The time that E 1/504 marched up there in Baumholder, most of one day, all that night, most of the next day for some reason or another. I in my jeep took a lot of harassment from my buddies who refered to me and the gun crew as legs.
The time the entire 504 made a forced march (me too) no vehicles except to pick up the lame and lazy from Baumholder back to Mainz Think it was three days, forced march
The fun of being in the last squad on a march that old accordion effect stop, go slow, stop, run to catch up. Ah the joys of the airborne infantry.
Lou Schreiner

Some Motor Marches Remember When

Heading down to Hohenfels or Wildflecken or some other place, 4 or 5 cooks sacked out under a tarp, in the mess truck. Stop for a p - - s call, someone raps on the truck no response check them out, get them on their feet walk them all around, carbon monoxide poisoning, luckily they all recovered but were harassed for months afterwards by their buddies.

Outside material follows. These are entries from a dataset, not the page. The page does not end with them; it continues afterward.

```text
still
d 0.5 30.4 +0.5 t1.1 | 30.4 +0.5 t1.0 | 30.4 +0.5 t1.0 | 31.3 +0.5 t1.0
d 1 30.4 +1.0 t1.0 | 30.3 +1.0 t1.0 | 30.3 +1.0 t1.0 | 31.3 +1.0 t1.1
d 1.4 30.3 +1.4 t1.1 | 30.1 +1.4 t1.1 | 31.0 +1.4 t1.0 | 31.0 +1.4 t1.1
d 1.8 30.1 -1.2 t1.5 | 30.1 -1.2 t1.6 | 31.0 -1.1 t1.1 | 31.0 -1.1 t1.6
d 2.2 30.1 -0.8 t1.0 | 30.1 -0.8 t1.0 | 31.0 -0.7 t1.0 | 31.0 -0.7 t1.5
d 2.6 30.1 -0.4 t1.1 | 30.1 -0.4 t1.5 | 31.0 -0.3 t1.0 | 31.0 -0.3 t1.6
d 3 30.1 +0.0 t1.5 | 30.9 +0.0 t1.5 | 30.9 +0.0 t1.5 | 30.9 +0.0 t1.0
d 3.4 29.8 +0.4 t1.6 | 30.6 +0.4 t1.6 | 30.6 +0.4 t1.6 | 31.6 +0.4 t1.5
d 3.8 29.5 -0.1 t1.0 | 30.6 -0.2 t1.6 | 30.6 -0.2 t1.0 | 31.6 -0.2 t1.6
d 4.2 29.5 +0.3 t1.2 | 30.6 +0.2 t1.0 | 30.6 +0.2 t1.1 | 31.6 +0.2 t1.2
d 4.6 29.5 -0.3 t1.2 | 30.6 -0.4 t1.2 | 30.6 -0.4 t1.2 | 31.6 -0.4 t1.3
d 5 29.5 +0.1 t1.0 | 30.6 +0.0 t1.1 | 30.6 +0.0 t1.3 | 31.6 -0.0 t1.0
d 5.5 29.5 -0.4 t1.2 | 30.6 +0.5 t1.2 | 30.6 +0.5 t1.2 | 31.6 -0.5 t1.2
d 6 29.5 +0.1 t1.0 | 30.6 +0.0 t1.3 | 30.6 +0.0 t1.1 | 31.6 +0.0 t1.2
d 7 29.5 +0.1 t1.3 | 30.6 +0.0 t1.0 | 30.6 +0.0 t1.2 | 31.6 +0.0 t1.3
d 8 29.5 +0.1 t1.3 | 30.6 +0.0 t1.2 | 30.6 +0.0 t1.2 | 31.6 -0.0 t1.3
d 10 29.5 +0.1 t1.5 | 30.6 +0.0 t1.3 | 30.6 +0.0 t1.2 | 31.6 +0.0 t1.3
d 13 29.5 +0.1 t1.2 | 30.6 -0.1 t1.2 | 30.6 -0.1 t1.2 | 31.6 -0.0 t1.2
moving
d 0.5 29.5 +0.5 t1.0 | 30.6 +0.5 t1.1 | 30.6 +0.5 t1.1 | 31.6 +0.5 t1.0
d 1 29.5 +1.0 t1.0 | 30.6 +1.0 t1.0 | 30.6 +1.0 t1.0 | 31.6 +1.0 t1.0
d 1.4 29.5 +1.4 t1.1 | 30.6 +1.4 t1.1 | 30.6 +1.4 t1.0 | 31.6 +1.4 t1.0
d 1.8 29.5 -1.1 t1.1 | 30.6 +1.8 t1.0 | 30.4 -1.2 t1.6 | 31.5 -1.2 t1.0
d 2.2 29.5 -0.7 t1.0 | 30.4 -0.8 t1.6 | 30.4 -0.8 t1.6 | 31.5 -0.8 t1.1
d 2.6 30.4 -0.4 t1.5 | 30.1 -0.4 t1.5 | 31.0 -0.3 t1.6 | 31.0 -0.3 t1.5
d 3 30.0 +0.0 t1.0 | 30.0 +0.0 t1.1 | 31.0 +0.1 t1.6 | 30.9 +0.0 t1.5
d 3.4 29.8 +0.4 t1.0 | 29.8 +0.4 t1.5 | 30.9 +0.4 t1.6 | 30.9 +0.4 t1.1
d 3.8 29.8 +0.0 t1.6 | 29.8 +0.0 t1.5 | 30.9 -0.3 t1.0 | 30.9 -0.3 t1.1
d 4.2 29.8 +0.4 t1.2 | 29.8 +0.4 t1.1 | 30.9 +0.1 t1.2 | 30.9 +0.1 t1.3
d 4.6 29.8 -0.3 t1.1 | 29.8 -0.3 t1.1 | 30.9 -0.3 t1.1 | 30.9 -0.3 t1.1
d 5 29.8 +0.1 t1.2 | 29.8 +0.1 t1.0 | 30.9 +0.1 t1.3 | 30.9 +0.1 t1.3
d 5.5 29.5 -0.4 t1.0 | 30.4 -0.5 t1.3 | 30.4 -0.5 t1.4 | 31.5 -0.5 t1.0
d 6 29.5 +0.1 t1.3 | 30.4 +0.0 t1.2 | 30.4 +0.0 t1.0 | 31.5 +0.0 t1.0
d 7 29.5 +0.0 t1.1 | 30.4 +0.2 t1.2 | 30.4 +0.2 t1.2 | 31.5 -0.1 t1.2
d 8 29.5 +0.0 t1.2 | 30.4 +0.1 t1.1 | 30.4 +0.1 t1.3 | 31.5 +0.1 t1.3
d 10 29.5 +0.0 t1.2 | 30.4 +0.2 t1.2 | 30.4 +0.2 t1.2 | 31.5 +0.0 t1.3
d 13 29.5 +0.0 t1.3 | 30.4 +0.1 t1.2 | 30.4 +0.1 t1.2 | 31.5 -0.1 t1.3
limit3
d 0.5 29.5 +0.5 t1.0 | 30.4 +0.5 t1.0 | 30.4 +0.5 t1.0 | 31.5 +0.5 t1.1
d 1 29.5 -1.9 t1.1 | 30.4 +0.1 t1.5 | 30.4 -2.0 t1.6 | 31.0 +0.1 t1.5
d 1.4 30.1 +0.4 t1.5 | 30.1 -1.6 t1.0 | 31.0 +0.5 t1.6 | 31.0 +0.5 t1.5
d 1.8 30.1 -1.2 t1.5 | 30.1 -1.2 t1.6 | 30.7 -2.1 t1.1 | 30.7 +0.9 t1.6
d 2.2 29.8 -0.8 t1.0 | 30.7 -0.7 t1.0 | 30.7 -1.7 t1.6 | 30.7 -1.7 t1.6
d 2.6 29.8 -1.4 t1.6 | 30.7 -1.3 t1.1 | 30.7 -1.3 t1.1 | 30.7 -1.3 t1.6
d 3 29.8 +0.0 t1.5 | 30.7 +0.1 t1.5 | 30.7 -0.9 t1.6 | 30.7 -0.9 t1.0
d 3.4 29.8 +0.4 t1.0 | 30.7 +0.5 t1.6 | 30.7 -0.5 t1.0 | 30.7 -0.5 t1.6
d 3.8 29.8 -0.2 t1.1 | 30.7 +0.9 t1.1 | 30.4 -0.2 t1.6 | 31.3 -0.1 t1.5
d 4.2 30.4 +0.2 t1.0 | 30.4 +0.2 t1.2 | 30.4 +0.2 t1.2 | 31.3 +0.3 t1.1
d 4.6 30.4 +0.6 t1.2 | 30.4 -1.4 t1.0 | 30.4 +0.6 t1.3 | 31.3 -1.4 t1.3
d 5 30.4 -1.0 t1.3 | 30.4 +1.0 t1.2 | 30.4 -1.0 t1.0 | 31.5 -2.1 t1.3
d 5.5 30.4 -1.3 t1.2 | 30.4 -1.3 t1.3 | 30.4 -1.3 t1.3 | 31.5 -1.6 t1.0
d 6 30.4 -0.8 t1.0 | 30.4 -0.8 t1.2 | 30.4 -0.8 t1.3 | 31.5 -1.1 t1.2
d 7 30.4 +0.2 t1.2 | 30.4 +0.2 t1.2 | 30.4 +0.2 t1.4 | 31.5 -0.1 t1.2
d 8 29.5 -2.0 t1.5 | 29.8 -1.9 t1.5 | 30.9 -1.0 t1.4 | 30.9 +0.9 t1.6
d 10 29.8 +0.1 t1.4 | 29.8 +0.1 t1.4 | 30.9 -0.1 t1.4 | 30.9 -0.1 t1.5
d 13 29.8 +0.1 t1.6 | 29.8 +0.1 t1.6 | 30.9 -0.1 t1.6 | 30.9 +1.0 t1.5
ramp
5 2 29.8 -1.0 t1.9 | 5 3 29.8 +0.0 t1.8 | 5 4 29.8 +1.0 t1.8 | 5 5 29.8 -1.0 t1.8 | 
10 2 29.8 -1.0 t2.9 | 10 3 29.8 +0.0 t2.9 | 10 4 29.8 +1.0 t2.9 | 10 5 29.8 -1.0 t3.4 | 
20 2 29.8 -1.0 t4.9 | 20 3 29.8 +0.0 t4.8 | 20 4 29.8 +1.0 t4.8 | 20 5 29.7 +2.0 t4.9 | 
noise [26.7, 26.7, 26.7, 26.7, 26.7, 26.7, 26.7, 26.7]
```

Once we leave in the middle of the night, somewhere in the Tannes Mountains, we are in one of those crawl along convoys, although I had had plenty of rest, the tail lights in front of me were putting me in a trance, I start to nod at the wheel, Sgt. Cunningham wakes me asks whats wrong you idiot you almost drove us off a cliff. Tell him he drives rest of way. Wakes me when we arrive where ever the hell we went I get annoyed cause I was in the middle of a dream about Brooklyn.
The time they decide to have some of us learn to drive APCs (not me) one guy takes down comrades stoop on a sharp curve in one of them small towns.
Another guy decides (I assume he did) to pay a call on comrade and drives his APC into old rads living room. Lousy kraut never even offered anyone a flip top or nothing. Just kept jumping up and down screaming. Oh well, auf widersehn lugerhead.